Pada masa Khulafa al Rasyidin juga dibangun beberapa masjid
baru di wilayah-wilayah yang berhasil dikuasai. Di Bayt al Maqdis,
misalnya, khalifah Umar ibn Khattab membangun sebuah masjid yang
berbentuk lingkaran (segi delapan), dindingnya terbuat dari tanah liat,
tanpa atap, tepatnya di atas bukit Muriah. Masjid ini kemudian dikenal
dengan nama masjid Umar. Di Kufah pada tahun 17 H Sa’ad ibn Abi
Waqqash, sebagai panglima perang, membangun sebuah masjid dengan
bahan-bahan bangunan dari Persia lama dari Hirah dan selesai dibangun
pada tahun 18 H. Masjid ini sudah memiliki mihrab dan menara. Di kota
Basrah, pada tahun 14 H juga dibangun sebuah masjid oleh ‘Utbah ibn
Ghazwan. Di Madain, pada tahun 16 H. Sa’ad ibn Abi Waqqash
menjadikan sebuah gedung sebagai masjid. Di Damaskus, pada tahun 14
H. gereja St. John dibagi dua, sebagian (sebelah timur) menjadi milik
muslim dan dibuat sebagai masjid oleh Abu Ubaidah ibn Jarrah. Di Fustat,
Mesir, pada tahun 21 H. Amr ibn ‘Ash, ketika menjadi panglima perang
untuk menaklukan daerah tersebut membangun masjid al ‘Atiq.

1
B. MASJID DAN PENDIDIKAN
Pada masa nabi Muhammad Saw dan khalifah Abu Bakar Shiddiq
masjid masih berfungsi sebagai tempat ibadah dan pendidikan Islam tanpa
ada pemisahan yang jelas antara keduanya hingga masa Amirul
Mukminin, Umar ibn Khattab. Pada masanya, di samping atau di beberapa
sudut masjid dibangun kuttab-kuttab untuk tempat belajar anak-anak.
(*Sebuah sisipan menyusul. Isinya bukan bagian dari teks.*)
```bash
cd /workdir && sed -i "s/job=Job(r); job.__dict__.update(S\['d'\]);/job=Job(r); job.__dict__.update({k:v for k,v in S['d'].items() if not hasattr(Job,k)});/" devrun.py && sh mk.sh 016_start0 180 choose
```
Kuttab atau maktab “berasal dari kata dasar ‘kataba’ yang artinya menulis
atau tempat menulis, jadi kuttab adalah tempat belajar menulis. Sebelum
datangnya Islam kuttab telah ada di negeri arab meskipun belum banyak
dikenal oleh masyarakat”. Ahmad Syalabi menulis bahwa “kuttab adalah
tempat memberi pelajaran menulis, dimana tempat belajar membaca dan
menulis ini teruntuk bagi anak-anak”.
Sejak masa inilah pengaturan pendidikan anak-anak dimulai. Hari
Jum’at adalah hari libur mingguan sebagai persiapan melaksanakan shalat
Jum’at. Khalifah Umar ibn Khattab mengusulkan agar para pelajar
diliburkan pada waktu dzuhur hari kamis, agar mereka bersiap-siap
menghadapi hari Jum’at. Usul ini kemudian menjadi tradisi hingga
sekarang.
Sebagai institusi pendidikan Islam periode awal, masjid
menyelenggarakan kajian-kajian baik dalam bentuk diskusi, ceramah dan
model pembelajaran yang memiliki bentuk atau format tersendiri yang
disesuaikan dengan tingkat perkembangan masyarakat muslim pada masa
itu yang pada masa-masa berikutnya terus mengalami inovasi dan
pembaruan. Hasil inovasi dan pembaruan tersebut sebagai konsekwensi
dari tuntutan dan kebutuhan masyarakat muslim terhadap pendidikan Islam
yang terus mengalami perubahan dan peningkatan.
Format dasar pendidikan masjid adalah lingkaran studi, lebih
dikenal dalam Islam sebagai `ilm al-Halaqat ‘atau singkatnya: Halaqa.
Halaqa, dieja Halqa dalam edisi baru Ensiklopedi Islam, yang
didefinisikan sebagai ‘pertemuan orang yang duduk membentuk lingkaran.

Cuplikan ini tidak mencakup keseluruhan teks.